Report shows 10-fold increase in 2008 in unsold new homes in London
The more you scratch the available data on residential development the more astounding seems the transformation in market conditions over 2008.
I was invited to be the editor of The Red Book for this year’s edition. For those not familiar with the book it is produced annually and provides analysis and information on the London new build resi market from drawing on the extensive London Residential Research database of live developments in the capital.
The Red Book is now out, so I am at greater liberty to discuss some of the findings and here are a couple that may catch your interest.
One of the headline figures to emerge was that the stock of unsold completed stock at the end of 2008 was about 8,500 or about 10 times the average level of unsold new build homes in recent years.
That is quite a staggering increase. And if you compared unsold stock at the end of 2008 with the end of 2007 the figure would be far greater. It was fortunate that stocks were very low at the close of 2007.
To get a better handle on the what this means in terms of current rates of sale, we calculated how many homes in the pipeline from start of construction to completion which were at the end of 2008 left unsold or not allocated to rental. (It is worth noting that a large proportion of London homes are sold ahead of completion.)
From the figures on sales rates we worked out that at the rate of sale in 2008 it would take four years to mop up this stock.
One other of the many findings to emerge that caught my interest was that more and more of the potential new build stock in the pipeline is coming through on big schemes and the recession has accelerated this trend.
It is, after all, relatively easier to stop a small scheme than a large one. And many large schemes are already well underway. On top of that it is the large schemes that are getting the real attention from the Homes and Communities Agency.
Now at first sight it may not seem that surprising or that much of a problem that increasing amounts of London’s new housing stock will be delivered through large schemes.
However, when it comes to selling, large sites need to be supported by strong sales rates. And they are a thing of the past.
Who wants to buy into a development that will remain sparely inhabited for years? So after the gargantuan challenge of getting these projects funded and building underway, the developer faces an even thornier job selling the homes.
A big plus for me in doing the work was the reminder, as I ploughed through the wealth of data passed my way by London Residential Research, of why you should be extremely careful of jumping too early to conclusions, especially in the world of construction and property.
I was warned early in my days writing about constrution that things are never quite what they seem in this business.
Here is what I mean. And I will say now that I have included this observation only for the more dataphilic, so if it comes over as tedious, dull or a bit nerdish you have been warned.
There has been much talk of Mayor Boris relaxing the obligations for providing social housing within developments in London – and there are plenty of examples of that happening.
But if you go in thinking that all developers are looking to renegotiate their section 106 agreements downward on social housing you may misread the data.

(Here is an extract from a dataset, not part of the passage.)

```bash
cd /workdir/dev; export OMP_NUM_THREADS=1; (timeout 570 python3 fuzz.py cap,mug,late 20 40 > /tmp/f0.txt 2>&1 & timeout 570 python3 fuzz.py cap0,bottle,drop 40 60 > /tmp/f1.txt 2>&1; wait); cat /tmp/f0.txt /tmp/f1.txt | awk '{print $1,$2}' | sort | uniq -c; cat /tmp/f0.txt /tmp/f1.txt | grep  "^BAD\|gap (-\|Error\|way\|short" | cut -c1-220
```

Because you find that there are cases of the proportion of social housing being raised within schemes.
This may seem counter intuitive if you hold too hard to the notion that the way to increase the margin on a residential project is to reduce the “overburden” of the obligation to make provision for affordable housing.
But if you increase the affordable content on an early phase of a major development, the homes can be built and occupied faster and you are then in a position to boost the proportion of private homes within later phases that are built as the market improves.
From my point of view the interesting thing was that if you examined simply aggregated data for an understanding of how much affordable housing was being “lost” and switched to homes for private sale, you would be misled.